If a person has the idea, the nerve and the cash, Colorado Springs is not a bad place to start a small business.
In fact, Colorado Springs earned an A+ in a recent survey of business owners who gave the city high marks for not having a lot of red tape.
Experts who counsel small-business owners say there has been an uptick in the number of new small businesses, especially service businesses. Enrollment in Pikes Peak Library District business classes has doubled in the past year. And the Colorado Springs Regional Business Alliance celebrated 59 small-business ribbon cuttings last year, with 12 more already on the books in 2013.
“It’s a very easy process here when it comes to getting what you need,” said Heather Rickerl, who recently opened Springs Garage Cuts, a male hair salon, with her business partner Angel Landis.
The cosmetologists were working for a large chain salon and had been toying with the idea of opening their own shop. One day after a company meeting, they walked out and said: “Let’s do it.”
That was June. In two months they found a location, got the proper licenses, remodeled the 850-square-foot shop at 23 E. Kiowa St. and opened for business. It’s a sweet spot to cater to the downtown businessmen, Rickerl said.
“I was excited and nervous,” she said. “And six months later, I’m still excited and nervous. I’ve got a mortgage and a car payment and I’ve always made a pretty good income. But, we thought if we don’t do it, we won’t find out if we can.”
Starting a small business in the Springs might be hassle-free as far as the regulations go, but it still is risky, experts say, and careful planning is the key to survival.
The way Colorado Springs Small Business Development Center consultant Steve Inke sees it, there are five things an enterprising small business owner needs to be successful: access to capital, business acumen, energy, industry knowledge — and a great idea.
“People are starting more service-based businesses,” he said. “They are less capital-intensive and require fewer regulatory hurdles.”
Inke cannot be sure if there is more or less red tape in Colorado Springs than in other cities, he said. Instead, he credits information as the key to small-business startup success.

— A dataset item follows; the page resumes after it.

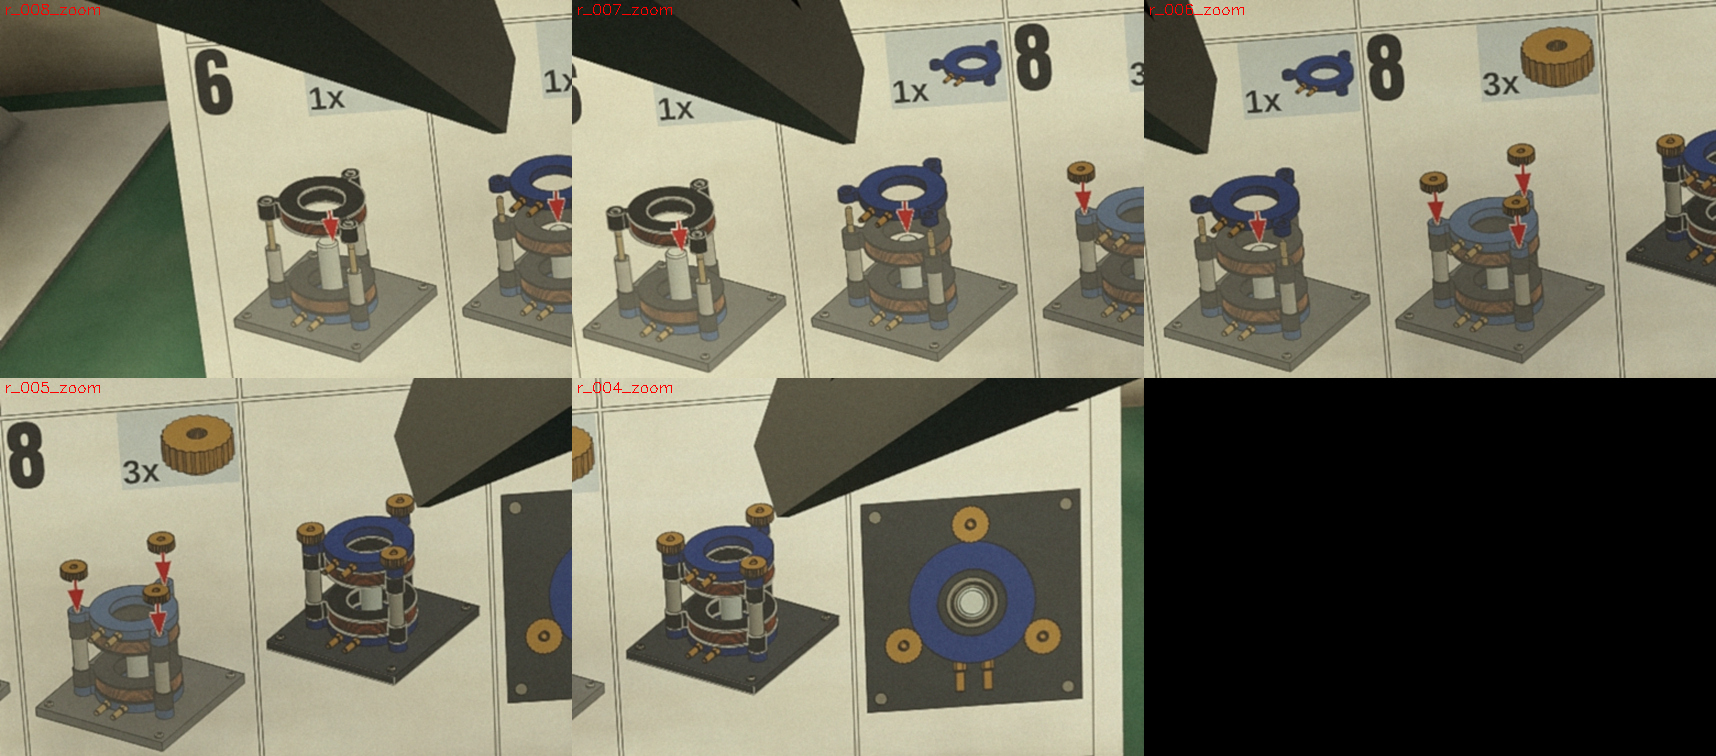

There are a number of organizations, from SCORE to the SBDC to the Colorado Springs Technology Incubator, all with the express goal of providing information to those who want to take the plunge into small-business startup.
“We have an immense amount of information through tools that makes it better to do requisite research to be better in the business endeavor,” Inke said. “I think the principal reason we are more business-friendly in Colorado Springs is the access to information that is provided to us from the Pikes Peak Library District.”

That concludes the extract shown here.